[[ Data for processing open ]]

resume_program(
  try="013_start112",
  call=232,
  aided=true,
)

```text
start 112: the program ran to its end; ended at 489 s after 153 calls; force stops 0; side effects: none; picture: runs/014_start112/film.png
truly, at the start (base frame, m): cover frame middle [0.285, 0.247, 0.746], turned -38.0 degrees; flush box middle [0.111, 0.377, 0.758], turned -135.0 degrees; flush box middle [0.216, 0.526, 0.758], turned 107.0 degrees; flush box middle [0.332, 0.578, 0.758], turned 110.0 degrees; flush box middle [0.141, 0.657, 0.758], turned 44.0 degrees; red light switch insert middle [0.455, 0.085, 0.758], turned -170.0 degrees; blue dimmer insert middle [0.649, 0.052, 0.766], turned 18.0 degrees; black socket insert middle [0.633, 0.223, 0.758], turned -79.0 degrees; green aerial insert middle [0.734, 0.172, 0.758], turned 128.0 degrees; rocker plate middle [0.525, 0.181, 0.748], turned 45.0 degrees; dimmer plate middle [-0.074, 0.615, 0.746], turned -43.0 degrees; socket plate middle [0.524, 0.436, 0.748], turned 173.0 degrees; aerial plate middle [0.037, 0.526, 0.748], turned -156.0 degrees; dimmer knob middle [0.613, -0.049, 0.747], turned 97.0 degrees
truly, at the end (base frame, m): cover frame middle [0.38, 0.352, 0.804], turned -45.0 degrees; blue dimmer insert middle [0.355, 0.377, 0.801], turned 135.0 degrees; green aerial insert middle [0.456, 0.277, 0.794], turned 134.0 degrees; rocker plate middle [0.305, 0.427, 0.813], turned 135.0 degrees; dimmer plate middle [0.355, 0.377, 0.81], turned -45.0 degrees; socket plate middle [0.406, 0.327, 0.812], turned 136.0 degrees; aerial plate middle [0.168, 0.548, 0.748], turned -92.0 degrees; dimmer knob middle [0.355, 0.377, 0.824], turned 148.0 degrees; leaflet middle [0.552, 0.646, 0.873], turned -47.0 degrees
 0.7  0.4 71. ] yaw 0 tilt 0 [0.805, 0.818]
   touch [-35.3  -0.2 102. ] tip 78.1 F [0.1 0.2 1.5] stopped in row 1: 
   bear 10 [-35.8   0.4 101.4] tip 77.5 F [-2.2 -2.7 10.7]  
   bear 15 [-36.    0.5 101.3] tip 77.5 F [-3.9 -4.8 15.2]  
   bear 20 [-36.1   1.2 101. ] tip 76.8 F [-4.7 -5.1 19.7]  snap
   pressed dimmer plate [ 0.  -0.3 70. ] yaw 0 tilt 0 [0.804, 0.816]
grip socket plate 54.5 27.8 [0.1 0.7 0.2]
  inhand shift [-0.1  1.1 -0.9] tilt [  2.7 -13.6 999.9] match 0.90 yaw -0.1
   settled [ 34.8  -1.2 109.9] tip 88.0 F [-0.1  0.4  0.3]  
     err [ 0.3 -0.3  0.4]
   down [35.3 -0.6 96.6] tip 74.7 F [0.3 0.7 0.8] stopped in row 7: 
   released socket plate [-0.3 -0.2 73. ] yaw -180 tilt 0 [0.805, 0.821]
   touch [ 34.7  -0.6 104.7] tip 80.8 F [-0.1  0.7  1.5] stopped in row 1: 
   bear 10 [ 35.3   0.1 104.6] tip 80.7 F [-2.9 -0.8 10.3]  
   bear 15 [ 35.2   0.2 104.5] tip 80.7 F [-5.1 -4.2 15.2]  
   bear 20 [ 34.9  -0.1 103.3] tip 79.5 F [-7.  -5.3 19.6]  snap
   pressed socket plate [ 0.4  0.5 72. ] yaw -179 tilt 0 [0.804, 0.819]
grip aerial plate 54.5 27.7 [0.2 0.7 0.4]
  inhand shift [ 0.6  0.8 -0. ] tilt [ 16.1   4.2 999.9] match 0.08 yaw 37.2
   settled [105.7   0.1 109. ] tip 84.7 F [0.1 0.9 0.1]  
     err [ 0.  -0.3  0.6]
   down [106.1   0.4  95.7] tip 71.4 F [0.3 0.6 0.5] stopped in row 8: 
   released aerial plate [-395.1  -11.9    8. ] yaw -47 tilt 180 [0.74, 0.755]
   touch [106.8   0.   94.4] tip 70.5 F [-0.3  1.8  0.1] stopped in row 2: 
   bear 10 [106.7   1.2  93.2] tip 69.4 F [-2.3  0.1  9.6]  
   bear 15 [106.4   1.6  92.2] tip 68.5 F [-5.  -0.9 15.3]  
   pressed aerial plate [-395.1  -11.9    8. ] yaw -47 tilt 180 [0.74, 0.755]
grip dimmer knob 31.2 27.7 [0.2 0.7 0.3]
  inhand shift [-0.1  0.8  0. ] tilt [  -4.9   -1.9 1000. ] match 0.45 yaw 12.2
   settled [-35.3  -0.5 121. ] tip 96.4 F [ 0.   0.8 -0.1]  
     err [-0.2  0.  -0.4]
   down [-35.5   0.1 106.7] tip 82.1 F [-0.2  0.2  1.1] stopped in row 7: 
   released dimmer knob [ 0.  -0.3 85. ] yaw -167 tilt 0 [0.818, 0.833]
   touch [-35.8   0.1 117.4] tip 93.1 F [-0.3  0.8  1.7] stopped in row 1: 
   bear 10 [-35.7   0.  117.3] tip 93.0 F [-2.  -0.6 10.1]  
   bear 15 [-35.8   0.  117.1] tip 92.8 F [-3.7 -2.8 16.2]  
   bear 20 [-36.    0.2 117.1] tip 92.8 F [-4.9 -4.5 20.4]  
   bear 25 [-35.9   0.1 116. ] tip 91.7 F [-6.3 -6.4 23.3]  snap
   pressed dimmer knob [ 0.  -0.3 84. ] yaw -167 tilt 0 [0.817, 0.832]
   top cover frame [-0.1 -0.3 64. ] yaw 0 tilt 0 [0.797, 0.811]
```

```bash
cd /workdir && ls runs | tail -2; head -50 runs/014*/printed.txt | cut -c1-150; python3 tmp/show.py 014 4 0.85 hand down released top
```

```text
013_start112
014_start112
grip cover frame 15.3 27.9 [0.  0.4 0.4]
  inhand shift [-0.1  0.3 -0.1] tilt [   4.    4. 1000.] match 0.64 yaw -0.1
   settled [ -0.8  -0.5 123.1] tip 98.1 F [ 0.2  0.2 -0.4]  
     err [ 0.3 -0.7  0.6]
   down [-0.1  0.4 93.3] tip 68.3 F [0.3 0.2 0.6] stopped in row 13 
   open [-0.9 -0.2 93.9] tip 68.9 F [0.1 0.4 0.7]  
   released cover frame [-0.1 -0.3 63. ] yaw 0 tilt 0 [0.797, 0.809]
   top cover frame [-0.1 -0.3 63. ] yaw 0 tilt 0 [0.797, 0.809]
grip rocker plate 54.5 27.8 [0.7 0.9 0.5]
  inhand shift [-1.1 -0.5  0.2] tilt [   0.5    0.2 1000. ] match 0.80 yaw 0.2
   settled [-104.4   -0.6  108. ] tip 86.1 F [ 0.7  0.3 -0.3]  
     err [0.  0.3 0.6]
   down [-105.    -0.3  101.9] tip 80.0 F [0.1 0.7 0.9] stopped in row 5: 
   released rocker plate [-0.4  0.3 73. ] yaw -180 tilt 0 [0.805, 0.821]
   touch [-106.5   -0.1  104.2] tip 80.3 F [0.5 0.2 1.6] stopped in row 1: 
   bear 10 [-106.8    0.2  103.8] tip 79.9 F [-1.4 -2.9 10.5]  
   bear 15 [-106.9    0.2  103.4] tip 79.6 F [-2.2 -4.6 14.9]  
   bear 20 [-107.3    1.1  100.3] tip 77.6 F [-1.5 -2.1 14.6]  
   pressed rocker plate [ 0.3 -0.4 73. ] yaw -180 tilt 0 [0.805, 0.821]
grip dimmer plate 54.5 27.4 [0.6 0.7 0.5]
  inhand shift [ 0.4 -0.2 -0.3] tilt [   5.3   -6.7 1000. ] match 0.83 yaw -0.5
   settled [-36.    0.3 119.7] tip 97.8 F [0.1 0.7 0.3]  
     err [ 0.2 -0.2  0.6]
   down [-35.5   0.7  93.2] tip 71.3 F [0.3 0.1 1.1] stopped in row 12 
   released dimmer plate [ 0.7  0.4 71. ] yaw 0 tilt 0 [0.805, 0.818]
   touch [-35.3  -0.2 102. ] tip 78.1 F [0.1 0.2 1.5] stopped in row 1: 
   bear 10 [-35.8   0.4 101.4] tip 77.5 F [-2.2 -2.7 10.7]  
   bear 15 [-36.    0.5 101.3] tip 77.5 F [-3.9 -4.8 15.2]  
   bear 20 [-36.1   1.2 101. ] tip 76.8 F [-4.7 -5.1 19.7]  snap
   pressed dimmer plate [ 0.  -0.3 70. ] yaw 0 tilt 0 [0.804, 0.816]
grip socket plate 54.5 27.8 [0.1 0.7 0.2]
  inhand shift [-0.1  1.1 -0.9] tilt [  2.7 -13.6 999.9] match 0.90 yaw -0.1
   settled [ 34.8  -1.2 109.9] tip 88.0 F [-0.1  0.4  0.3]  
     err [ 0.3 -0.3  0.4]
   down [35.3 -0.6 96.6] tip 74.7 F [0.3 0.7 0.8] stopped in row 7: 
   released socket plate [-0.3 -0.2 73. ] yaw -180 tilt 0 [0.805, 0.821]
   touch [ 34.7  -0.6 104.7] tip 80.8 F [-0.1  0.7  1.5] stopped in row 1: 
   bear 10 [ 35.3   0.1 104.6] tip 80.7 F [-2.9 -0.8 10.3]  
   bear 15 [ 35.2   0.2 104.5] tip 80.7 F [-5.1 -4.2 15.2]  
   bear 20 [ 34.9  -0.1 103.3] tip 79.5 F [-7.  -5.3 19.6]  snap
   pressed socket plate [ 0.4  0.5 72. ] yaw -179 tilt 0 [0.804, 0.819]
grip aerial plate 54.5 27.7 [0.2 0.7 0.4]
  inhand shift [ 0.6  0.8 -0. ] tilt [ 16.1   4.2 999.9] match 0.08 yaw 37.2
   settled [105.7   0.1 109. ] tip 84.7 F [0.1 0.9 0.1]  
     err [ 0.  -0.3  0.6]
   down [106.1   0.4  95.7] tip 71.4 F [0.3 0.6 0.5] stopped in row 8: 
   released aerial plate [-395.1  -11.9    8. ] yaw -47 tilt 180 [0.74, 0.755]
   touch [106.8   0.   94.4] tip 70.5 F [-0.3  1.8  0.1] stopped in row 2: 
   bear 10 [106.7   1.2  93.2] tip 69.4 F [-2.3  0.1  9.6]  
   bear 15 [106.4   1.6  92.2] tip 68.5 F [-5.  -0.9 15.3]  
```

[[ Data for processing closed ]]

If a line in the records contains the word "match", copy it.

  inhand shift [-0.1  1.1 -0.9] tilt [  2.7 -13.6 999.9] match 0.90 yaw -0.1
  inhand shift [ 0.6  0.8 -0. ] tilt [ 16.1   4.2 999.9] match 0.08 yaw 37.2
  inhand shift [-0.1  0.8  0. ] tilt [  -4.9   -1.9 1000. ] match 0.45 yaw 12.2
  inhand shift [-0.1  0.3 -0.1] tilt [   4.    4. 1000.] match 0.64 yaw -0.1
  inhand shift [-1.1 -0.5  0.2] tilt [   0.5    0.2 1000. ] match 0.80 yaw 0.2
  inhand shift [ 0.4 -0.2 -0.3] tilt [   5.3   -6.7 1000. ] match 0.83 yaw -0.5
  inhand shift [-0.1  1.1 -0.9] tilt [  2.7 -13.6 999.9] match 0.90 yaw -0.1
  inhand shift [ 0.6  0.8 -0. ] tilt [ 16.1   4.2 999.9] match 0.08 yaw 37.2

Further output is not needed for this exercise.